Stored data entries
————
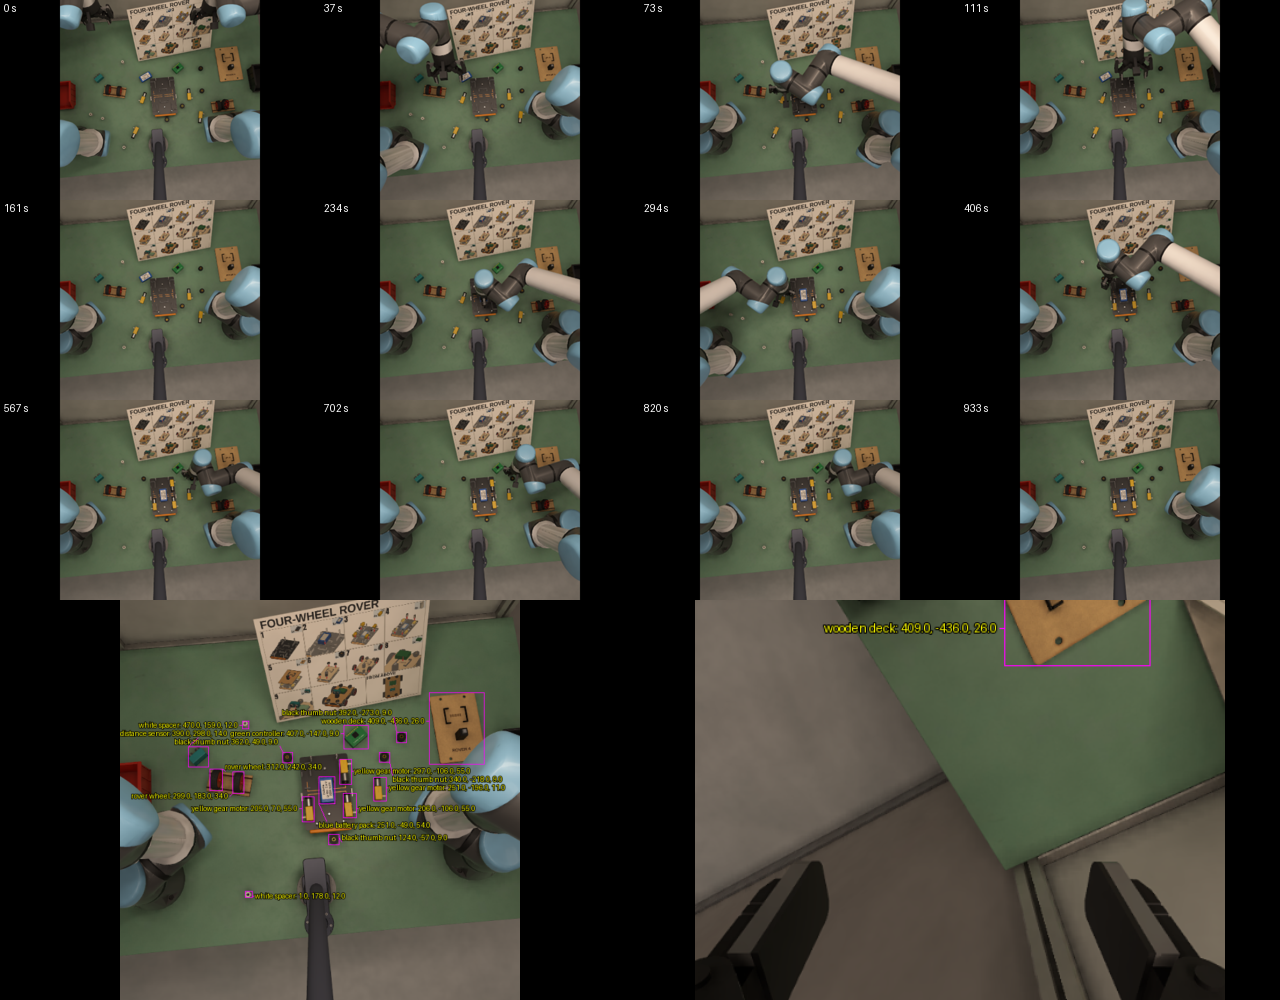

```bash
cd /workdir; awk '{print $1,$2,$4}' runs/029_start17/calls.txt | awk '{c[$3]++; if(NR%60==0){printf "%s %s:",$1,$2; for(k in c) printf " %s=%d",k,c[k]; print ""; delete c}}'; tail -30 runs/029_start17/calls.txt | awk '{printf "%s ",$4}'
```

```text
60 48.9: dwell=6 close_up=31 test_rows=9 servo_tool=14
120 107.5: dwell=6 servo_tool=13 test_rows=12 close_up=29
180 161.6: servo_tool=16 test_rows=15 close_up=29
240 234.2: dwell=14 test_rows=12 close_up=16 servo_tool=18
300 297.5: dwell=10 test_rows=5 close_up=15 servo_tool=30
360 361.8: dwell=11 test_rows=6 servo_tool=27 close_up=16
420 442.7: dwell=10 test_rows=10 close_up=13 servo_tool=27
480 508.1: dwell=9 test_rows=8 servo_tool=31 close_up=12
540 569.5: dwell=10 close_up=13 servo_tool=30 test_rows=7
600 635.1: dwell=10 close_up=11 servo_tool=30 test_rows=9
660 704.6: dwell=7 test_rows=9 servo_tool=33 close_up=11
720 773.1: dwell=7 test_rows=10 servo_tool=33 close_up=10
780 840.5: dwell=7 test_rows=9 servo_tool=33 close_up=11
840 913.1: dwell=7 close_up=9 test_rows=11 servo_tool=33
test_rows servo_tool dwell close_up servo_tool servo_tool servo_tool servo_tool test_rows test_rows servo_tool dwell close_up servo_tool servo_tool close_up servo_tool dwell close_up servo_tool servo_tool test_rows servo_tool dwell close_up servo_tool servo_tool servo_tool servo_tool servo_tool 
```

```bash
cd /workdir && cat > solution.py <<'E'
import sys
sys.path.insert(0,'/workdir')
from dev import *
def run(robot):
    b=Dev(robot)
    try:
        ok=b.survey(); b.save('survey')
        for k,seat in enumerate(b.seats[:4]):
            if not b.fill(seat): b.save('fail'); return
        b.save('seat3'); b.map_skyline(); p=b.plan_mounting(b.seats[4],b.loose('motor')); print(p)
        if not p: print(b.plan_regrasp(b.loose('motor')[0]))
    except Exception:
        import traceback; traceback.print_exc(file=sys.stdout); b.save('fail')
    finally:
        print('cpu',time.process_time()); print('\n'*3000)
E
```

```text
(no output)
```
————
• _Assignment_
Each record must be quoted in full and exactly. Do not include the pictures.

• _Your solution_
```bash
cd /workdir; awk '{print $1,$2,$4}' runs/029_start17/calls.txt | awk '{c[$3]++; if(NR%60==0){printf "%s %s:",$1,$2; for(k in c) printf " %s=%d",k,c[k]; print ""; delete c}}'; tail -30 runs/029_start17/calls.txt | awk '{printf "%s ",$4}'
```

```text
60 48.9: dwell=6 close_up=31 test_rows=9 servo_tool=14
120 107.5: dwell=6 servo_tool=13 test_rows=12 close_up=29
180 161.6: servo_tool=16 test_rows=15 close_up=29
240 234.2: dwell=14 test_rows=12 close_up=16 servo_tool=18
300 297.5: dwell=10 test_rows=5 close_up=15 servo_tool=30
360 361.8: dwell=11 test_rows=6 servo_tool=27 close_up=16
420 442.7: dwell=10 test_rows=10 close_up=13 servo_tool=27
480 508.1: dwell=9 test_rows=8 servo_tool=31 close_up=12
540 569.5: dwell=10 close_up=13 servo_tool=30 test_rows=7
600 635.1: dwell=10 close_up=11 servo_tool=30 test_rows=9
660 704.6: dwell=7 test_rows=9 servo_tool=33 close_up=11
720 773.1: dwell=7 test_rows=10 servo_tool=33 close_up=10
780 840.5: dwell=7 test_rows=9 servo_tool=33 close_up=11
840 913.1: dwell=7 close_up=9 test_rows=11 servo_tool=33
test_rows servo_tool dwell close_up servo_tool servo_tool servo_tool servo_tool test_rows test_rows servo_tool dwell close_up servo_tool servo_tool close_up servo_tool dwell close_up servo_tool servo_tool test_rows servo_tool dwell close_up servo_tool servo_tool servo_tool servo_tool servo_tool 
```

```bash
cd /workdir && cat > solution.py <<'E'
import sys
sys.path.insert(0,'/workdir')
from dev import *
def run(robot):
    b=Dev(robot)
    try:
        ok=b.survey(); b.save('survey')
        for k,seat in enumerate(b.seats[:4]):
            if not b.fill(seat): b.save('fail'); return
        b.save('seat3'); b.map_skyline(); p=b.plan_mounting(b.seats[4],b.loose('motor')); print(p)
        if not p: print(b.plan_regrasp(b.loose('motor')[0]))
    except Exception:
        import traceback; traceback.print_exc(file=sys.stdout); b.save('fail')
    finally:
        print('cpu',time.process_time()); print('\n'*3000)
E
```

```text
(no output)
```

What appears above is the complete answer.